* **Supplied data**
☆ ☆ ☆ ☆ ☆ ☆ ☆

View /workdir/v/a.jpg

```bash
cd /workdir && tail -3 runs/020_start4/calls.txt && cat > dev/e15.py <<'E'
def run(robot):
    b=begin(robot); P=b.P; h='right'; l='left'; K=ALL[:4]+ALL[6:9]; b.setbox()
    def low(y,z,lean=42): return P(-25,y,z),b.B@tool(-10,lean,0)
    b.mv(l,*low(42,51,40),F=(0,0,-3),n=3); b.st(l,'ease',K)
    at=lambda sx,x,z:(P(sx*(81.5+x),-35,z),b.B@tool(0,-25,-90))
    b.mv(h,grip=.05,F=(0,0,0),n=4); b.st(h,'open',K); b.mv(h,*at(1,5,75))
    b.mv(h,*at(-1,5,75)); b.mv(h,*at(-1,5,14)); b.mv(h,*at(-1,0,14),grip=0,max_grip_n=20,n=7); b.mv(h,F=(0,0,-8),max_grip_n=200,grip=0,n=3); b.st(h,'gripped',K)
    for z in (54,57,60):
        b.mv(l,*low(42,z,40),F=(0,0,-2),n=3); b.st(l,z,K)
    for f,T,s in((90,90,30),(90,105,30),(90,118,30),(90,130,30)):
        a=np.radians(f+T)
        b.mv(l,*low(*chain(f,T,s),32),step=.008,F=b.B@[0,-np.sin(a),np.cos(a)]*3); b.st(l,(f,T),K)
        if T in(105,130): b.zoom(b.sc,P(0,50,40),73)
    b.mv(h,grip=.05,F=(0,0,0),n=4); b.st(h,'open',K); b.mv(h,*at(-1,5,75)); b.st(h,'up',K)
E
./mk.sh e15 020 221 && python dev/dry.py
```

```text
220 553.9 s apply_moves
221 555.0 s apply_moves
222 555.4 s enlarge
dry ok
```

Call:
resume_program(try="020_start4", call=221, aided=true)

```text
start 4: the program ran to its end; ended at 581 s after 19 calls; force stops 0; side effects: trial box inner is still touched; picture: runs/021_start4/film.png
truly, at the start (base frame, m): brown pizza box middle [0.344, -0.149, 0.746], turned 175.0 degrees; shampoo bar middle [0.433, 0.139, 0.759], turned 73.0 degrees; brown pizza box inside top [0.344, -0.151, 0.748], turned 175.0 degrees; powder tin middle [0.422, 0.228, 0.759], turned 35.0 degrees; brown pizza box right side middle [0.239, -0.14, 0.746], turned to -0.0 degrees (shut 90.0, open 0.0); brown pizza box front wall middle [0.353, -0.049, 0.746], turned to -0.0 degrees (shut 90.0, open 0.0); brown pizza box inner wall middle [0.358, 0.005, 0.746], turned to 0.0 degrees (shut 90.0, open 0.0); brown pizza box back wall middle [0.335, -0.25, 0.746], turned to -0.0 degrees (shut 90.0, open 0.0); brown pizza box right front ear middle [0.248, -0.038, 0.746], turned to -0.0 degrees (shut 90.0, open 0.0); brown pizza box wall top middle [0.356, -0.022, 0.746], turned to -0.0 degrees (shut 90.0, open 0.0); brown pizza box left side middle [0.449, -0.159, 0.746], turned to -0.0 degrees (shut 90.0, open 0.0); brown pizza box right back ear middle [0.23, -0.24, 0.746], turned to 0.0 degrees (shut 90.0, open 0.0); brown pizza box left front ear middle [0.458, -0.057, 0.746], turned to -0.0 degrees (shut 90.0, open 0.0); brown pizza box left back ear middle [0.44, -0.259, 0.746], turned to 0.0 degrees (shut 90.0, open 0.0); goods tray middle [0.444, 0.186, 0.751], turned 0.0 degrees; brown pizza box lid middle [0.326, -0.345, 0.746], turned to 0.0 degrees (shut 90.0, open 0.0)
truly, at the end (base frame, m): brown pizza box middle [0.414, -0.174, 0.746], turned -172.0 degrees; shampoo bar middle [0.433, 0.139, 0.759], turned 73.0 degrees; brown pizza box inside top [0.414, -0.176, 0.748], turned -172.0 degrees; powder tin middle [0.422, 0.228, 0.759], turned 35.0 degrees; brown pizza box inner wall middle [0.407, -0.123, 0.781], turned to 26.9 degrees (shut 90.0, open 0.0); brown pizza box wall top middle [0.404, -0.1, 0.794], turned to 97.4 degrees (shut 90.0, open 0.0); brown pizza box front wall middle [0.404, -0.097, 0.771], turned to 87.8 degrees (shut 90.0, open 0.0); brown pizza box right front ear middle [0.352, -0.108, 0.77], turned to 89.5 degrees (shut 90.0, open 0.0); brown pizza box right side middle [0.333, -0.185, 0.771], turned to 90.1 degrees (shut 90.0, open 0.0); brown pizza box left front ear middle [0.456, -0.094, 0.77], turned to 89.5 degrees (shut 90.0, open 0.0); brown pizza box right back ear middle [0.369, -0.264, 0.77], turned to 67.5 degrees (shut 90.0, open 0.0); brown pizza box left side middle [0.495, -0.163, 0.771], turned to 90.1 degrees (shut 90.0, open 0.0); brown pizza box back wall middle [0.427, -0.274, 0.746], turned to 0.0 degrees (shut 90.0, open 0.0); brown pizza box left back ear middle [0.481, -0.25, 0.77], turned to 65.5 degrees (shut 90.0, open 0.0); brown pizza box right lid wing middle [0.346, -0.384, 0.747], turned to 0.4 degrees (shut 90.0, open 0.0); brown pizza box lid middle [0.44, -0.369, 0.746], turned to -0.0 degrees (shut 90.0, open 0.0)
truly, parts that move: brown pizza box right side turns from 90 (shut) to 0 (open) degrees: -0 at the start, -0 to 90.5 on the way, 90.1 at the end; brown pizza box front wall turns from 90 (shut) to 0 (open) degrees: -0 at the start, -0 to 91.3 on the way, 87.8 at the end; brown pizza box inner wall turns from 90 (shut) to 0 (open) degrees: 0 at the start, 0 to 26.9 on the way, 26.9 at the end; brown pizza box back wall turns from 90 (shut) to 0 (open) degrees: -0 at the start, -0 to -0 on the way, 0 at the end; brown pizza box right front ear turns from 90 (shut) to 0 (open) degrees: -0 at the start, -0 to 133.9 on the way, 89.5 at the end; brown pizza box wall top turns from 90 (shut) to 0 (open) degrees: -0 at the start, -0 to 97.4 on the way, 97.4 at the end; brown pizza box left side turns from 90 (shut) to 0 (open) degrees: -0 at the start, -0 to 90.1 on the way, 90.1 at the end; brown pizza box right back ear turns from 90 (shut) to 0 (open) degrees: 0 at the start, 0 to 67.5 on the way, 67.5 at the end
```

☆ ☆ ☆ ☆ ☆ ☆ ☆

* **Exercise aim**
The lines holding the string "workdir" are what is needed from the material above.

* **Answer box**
View /workdir/v/a.jpg
cd /workdir && tail -3 runs/020_start4/calls.txt && cat > dev/e15.py <<'E'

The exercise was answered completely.